Counting to 50: Class of ‘65 was West’s 1st

Published 12:00 am Thursday, August 7, 2014

By Dwight Sparks

The Clemmons Courier

As a member of the first graduating class of West Forsyth High School in 1965, Joan Hensley Winfrey knows full well how to count to 50.

Others, however, reached 50 a year earlier by a newfangled math that has confounded her celebration plans.

Next year, 2015, not this year, she fiercely contends, should be the 50th anniversary observance for West Forsyth High School.

“I know I’m right on this,” she said.

She’s talked to Principal Charles A. McAninch and even got a sympathetic ear from Superintendent Beverly Emory, but sympathy was all.

There will be no 50th anniversary re-dos at West.

“It should have been researched more,” she said.

Even now her Class of 1965 is planning its 50th reunion next year. Her class was the first graduating class at the school.

She spent her first three years at Southwest High and watched excitedly as the new campus was built. Southwest’s mascot was the Trojans. The seniors at West helped pick the new mascot at West, the Titans. With considerable help from the faculty, the familiar green, white and gold colors were chosen that remain today.

So why did the football team wear black at times last year?

“I’m just not happy about that, either!” she said.

Fifty years may have passed, but she is still a Titan girl at heart. She married a West boy, Larry Winfrey, also a member of the Class of ’65.

She remembers the 10-foot tall “Jolly Green Giant” mascot that was at all the pep rallies and football games.

What happened to that?

No, she wasn’t a cheerleader. She wasn’t class president. No, she laughed, she was not a member of the debate team, but perhaps she should have been.

“I was just a socializer.”

She did learn to count.

For the past year, West Forsyth High has observed its 50th anniversary, dating it from the 1964 opening of the school.

Mrs. Winfrey said the observance should have been from 1965.

“They need to man-up and admit they made a mistake. I know that, and so does everybody who is planning this reunion. We were the first class that graduated,” she said.

“I don’t have a college education, but I can do better than that.”

What she does have is spunk in plentiful supply — a dateless Titan quality

She and her husband live in Old Town, but the years have not dimmed her memories of the brand new big West Forsyth High they helped christen.

“It was a lot bigger. We had to walk outside to change classes.”

Girls wore Weejuns and carried madras pocketbooks. Her shoes had tassels. She wore wrap-around A-line skirts, blouses with Peter Pan collars and a gravity-defying bouffant hair-do washed in hairspray.

Boys wore Oxford button-down shirts and loafers without socks.

“Reynolds always beat us.”

Their principal was Mr. Simpson, nicknamed “The Bear,” who had come with them from Southwest.

“He was tough. Of course, I never had to go to him. He carried a yardstick with him everywhere he went — tapped it on the floor.”

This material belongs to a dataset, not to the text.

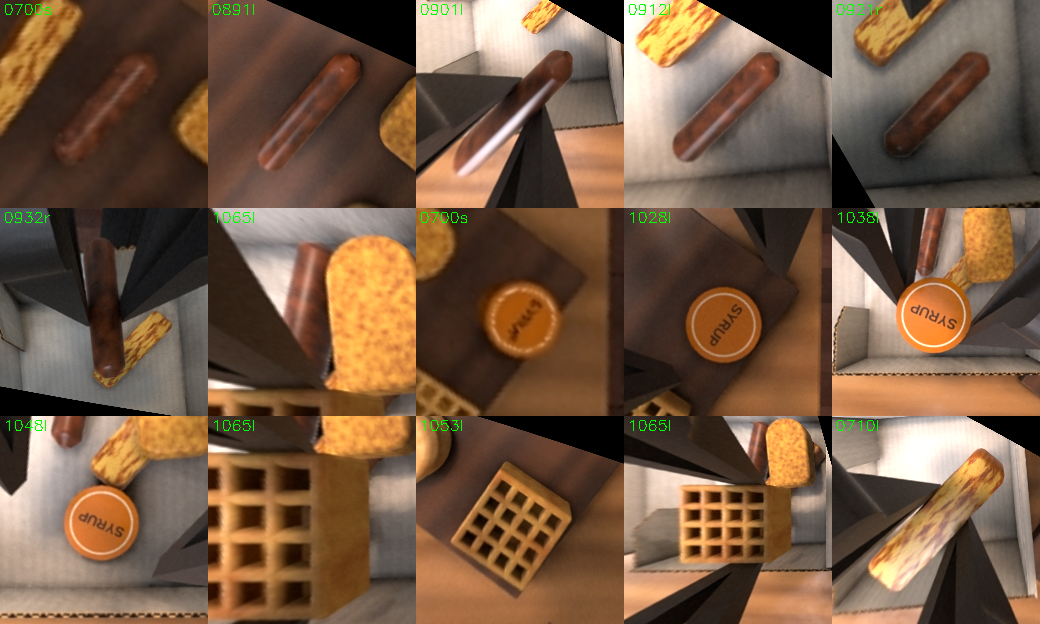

Her other memory of Mr. Simpson was from Nov. 22, 1963 while still at Southwest. He announced over the public address system the death of President Kennedy.

“Nobody said a word. People were crying, even the boys. We just sat there.”

She recalls a horrible wreck during her school year that claimed a member of the class. She remembers that two kids — not seniors — being hit by a train while walking across the trestle at Idols Dam.

She remembers that despite having a brand new school, the auditorium was too small. Their graduation had to be in the gym.

There were 220 in the class — less than half the size of classes at West these days.

The reunion committee has not yet set the time or place for their celebration, but Joan Hensley Winfrey, Class of 1965, knows it will be the true and valid 50th anniversary of West Forsyth High.

“I’m going to take it personal,” she said, realizing her fervor won’t be universally understood. “It’s bad when you’re this old and this is the cause you take, but it opened the day it opened.”